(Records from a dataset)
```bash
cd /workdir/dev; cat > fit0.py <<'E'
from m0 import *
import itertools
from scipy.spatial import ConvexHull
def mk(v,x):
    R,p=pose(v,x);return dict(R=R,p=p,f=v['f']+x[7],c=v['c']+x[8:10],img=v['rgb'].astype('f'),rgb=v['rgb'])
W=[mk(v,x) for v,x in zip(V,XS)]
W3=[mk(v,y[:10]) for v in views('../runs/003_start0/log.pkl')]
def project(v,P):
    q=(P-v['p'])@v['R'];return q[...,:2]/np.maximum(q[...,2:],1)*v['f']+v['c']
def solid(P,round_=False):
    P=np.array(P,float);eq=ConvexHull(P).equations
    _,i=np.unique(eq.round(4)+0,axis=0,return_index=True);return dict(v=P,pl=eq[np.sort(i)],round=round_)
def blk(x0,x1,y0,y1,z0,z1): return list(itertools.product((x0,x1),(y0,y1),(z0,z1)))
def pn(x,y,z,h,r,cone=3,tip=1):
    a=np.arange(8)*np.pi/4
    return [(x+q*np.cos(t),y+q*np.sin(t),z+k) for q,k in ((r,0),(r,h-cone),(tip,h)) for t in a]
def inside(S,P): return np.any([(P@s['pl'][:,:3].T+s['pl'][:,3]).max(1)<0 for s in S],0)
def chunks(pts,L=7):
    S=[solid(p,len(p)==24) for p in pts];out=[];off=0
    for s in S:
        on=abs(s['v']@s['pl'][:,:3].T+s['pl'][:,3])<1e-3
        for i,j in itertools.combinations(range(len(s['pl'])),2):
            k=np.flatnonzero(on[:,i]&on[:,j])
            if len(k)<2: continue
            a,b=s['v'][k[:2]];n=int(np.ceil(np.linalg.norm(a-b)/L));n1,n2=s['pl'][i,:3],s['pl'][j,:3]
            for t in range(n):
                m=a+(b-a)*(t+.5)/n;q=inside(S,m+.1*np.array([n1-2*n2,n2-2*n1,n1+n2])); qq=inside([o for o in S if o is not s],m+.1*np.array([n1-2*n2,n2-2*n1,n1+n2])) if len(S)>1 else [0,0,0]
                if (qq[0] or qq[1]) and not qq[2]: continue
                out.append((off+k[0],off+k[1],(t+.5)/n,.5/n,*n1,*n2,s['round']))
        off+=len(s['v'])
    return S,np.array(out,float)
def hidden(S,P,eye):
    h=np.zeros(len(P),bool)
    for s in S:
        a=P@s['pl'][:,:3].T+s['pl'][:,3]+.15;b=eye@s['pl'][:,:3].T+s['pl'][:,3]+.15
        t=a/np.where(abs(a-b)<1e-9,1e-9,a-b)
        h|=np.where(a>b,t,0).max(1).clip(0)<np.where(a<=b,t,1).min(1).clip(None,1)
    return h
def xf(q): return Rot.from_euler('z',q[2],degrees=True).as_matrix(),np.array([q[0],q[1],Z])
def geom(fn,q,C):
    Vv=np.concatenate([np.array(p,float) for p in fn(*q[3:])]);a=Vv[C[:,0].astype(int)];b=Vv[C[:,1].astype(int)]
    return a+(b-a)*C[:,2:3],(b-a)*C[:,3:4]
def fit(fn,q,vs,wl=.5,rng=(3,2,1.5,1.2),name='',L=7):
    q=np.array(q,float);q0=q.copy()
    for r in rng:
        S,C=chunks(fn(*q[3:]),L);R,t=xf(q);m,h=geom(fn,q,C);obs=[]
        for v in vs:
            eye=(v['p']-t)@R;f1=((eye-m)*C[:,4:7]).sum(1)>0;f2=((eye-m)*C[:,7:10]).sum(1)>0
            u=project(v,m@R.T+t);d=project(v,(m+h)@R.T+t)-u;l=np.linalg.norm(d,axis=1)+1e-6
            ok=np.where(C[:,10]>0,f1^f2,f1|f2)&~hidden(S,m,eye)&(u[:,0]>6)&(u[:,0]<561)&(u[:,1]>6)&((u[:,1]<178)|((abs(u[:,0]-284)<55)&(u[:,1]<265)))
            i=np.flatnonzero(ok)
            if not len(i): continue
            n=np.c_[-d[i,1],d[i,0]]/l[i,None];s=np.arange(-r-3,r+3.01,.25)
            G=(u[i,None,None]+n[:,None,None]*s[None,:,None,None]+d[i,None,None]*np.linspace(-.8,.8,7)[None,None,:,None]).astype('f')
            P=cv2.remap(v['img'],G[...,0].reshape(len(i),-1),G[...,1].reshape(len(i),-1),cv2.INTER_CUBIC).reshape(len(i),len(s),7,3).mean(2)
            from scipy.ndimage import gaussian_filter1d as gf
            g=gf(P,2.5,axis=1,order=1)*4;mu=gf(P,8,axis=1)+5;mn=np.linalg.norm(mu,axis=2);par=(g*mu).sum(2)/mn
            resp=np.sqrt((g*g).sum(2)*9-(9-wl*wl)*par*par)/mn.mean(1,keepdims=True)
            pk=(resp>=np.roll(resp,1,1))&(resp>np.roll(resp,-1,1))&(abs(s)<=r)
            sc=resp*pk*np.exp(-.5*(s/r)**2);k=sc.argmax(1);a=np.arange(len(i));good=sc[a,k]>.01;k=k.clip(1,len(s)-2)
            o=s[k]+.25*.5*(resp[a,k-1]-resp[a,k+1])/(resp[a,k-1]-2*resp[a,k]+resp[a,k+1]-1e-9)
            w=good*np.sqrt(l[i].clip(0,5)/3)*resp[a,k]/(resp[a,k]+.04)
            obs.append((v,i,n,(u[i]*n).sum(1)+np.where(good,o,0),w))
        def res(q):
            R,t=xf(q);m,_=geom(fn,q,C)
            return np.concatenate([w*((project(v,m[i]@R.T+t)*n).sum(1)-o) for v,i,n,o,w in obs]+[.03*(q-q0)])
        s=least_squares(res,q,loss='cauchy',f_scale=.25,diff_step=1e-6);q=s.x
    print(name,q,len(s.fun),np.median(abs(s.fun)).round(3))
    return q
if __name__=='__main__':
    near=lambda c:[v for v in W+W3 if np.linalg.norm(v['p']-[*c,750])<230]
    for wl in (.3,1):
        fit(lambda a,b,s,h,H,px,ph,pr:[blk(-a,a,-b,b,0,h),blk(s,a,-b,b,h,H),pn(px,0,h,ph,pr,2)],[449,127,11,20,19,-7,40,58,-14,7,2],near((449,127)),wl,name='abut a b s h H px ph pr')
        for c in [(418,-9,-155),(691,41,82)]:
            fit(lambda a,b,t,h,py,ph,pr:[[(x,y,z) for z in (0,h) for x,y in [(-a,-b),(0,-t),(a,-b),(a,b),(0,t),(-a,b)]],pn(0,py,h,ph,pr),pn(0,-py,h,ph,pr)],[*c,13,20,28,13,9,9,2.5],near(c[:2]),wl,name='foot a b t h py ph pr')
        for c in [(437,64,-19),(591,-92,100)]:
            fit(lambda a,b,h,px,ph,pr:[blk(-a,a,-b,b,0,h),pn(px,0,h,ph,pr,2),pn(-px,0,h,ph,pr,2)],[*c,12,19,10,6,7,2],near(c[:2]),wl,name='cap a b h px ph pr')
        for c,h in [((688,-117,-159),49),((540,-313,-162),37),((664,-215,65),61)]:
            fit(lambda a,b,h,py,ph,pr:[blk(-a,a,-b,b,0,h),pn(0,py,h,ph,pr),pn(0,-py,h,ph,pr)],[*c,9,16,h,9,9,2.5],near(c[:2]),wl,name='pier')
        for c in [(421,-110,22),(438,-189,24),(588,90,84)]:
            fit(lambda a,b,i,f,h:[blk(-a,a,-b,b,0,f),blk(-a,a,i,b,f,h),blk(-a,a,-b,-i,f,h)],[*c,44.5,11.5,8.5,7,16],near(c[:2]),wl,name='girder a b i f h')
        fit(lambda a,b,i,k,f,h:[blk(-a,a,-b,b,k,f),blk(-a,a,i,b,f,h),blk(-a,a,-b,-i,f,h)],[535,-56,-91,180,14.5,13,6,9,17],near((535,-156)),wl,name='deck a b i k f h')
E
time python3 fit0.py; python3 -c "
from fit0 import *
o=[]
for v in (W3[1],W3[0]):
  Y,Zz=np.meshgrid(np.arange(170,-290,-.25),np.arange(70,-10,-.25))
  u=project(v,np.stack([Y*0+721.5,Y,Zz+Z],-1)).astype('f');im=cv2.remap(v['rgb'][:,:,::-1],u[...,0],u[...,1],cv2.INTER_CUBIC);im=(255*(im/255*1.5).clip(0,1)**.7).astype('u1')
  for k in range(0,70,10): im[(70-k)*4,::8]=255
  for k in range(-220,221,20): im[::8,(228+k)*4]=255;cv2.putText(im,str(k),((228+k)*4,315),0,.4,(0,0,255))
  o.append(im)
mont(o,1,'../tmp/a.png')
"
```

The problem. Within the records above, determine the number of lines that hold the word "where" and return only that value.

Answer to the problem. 4